FC 3E5
- Pietro Calore
- 27 set 2020
- Tempo di lettura: 2 min
Aggiornamento: 2 gen 2021
Dentro sé e al contempo davanti a sé, sotto la forma di quella sofferenza profonda, percepiva e capiva l’immenso peso della sua colpa: ne esperiva l’entità e ne comprendeva la natura, la collocazione, in un certo senso, nell’ordine del mondo… Un’esperienza impossibile da dire, da pensare in modo discorsivo, pur essendogli perfettamente trasparente, in una sorta di chiara e distinta intuizione. Era come vedere un umbratile bagliore promanarsi nello spazio a partire da sua madre, mentre annebbiava un’eterea luminescenza che altrimenti lo pervadeva. Questo bagliore sembrava richiamargli l’immagine di sua madre, come disegnata, grigia anch’essa, piegata su di sé, con le braccia strette al petto in una condizione di miserevole prostrazione. Era colpa sua se lei si trovava in quella condizione: questo più di tutto gli era chiaro, assieme al fatto di meritarsi completamente quel dolore. Si ricordò allora di aver risposto a malo modo anche a sua madre quella sera. Più si avvicinava a quel momento nello scorrere contrario della sua vita e più gemendo implorava se stesso di non farlo, di fermarsi, di riflettere. Ma per quanto si sforzasse non aveva modo di impedirlo.
La giornata retrocedette in un continuo di vertici più o meno acuti di dolore. Scoprì il male insito in molti aspetti della sua vita, lo comprese, lo vide tramite questo nuovo senso, questa sorta di occhio interiore: un ammontare di egoismi, di viltà, di meschinità, di volgarità. Si divertiva lui, a bestemmiare coi suoi amici mentre passeggiava in centro città, credendo di illuminare il mondo con la sua arguzia e la sua bellezza bohémien. Quanta oscurità, invece, diffondeva attorno a sé! Quante persone perfettamente sconosciute trascinava in tal modo in un buio ancora più profondo di quello che già si erano procurate da sole. Che luce, invece, si promanava dalle Chiese e da certe persone che, solitamente, quando passava loro accanto per strada, ignorava, se non per deriderle. Ora avrebbe voluto entrarvi o abbracciarle giusto per liberarsi un poco da quel buio atroce che lo affliggeva come soffocandolo nel dolore, e così liberare coloro che per colpa sua soffrivano già più di quanto fosse loro destinato… ma non poteva. Non poteva! Avrebbe almeno voluto scappare da quella compagnia, che innescava quel circolo vizioso di dolore alimentando le sue vanità. Di che rideva ̶ si ripeteva affannato ̶ per quei racconti osceni che si facevano tra loro?! Di che si compiaceva per quei pensieri voluttuosi che l’un l’altro si divertivano a stuzzicare?! Loro… Uomini vissuti!

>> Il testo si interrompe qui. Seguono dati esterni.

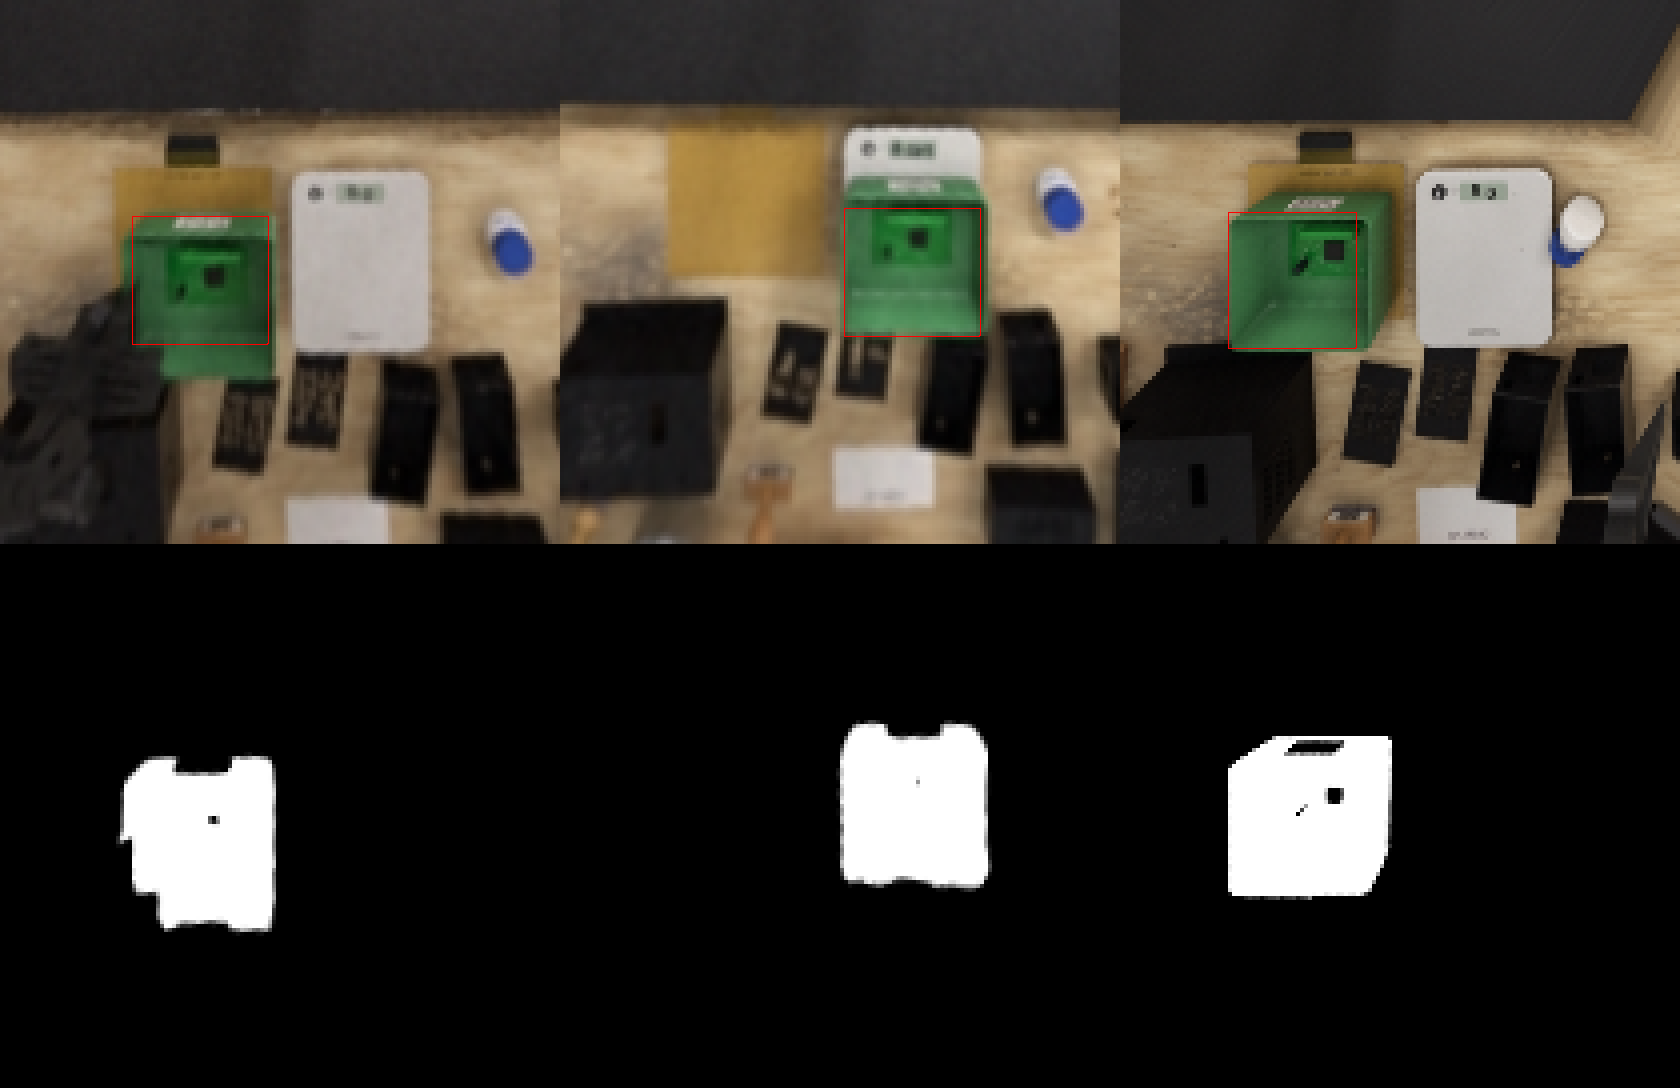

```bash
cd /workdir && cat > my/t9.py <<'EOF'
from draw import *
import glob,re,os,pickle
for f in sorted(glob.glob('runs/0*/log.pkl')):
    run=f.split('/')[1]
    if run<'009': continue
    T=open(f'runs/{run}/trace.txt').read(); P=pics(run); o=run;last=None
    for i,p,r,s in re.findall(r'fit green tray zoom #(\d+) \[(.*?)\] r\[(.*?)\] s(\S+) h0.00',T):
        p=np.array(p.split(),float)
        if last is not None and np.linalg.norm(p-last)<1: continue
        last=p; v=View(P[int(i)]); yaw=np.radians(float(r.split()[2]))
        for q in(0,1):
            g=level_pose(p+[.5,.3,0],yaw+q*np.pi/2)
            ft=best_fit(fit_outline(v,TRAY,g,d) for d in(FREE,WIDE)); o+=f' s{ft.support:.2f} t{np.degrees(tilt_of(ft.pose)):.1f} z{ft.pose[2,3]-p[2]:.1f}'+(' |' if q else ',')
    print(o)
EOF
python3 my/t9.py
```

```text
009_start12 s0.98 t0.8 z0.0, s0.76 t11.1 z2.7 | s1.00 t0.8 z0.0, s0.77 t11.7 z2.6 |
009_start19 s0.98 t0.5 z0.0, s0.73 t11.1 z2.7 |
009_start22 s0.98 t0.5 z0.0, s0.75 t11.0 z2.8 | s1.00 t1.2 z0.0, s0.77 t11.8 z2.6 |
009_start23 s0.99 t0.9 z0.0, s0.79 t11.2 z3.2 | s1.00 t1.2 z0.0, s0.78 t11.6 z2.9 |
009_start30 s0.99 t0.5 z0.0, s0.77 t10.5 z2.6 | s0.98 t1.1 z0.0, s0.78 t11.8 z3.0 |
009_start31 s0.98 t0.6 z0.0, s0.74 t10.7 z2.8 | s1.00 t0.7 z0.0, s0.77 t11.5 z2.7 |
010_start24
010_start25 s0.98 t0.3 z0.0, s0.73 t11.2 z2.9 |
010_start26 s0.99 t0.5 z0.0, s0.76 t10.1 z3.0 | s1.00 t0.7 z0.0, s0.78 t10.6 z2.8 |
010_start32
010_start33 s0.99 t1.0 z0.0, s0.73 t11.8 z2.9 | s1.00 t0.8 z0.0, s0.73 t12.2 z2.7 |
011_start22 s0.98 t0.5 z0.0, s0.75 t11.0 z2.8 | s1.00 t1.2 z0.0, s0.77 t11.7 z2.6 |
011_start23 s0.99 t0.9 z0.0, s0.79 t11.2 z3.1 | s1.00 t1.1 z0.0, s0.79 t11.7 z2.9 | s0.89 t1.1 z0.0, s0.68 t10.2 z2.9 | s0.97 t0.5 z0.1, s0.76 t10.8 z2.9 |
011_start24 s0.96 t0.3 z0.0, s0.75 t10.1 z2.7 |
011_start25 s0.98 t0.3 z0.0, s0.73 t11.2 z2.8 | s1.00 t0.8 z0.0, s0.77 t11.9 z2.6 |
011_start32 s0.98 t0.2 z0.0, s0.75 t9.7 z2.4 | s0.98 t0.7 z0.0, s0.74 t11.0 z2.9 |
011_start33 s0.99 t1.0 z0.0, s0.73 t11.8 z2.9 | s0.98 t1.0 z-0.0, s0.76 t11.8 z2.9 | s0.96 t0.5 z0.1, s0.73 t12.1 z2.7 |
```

Ogni nuovo dolore indicava il sopraggiungere di una colpa che poi inesorabile gli si delineava davanti con ineffabile chiarezza: nessuna lo risparmiava né si mischiava con le altre, il che aveva dell’incredibile per la quantità e la qualità con cui si rincorrevano e si assommavano. Se avesse mai provato tanto dolore nella vita normale ne sarebbe morto. E certamente, seppure in quello stato disincarnato, alla lunga la sua fine spirituale non sarebbe stata molto diversa da quella di un corpo agonizzante che il perdurare della sensibilità condanni a fare esperienza della propria stessa putrefazione.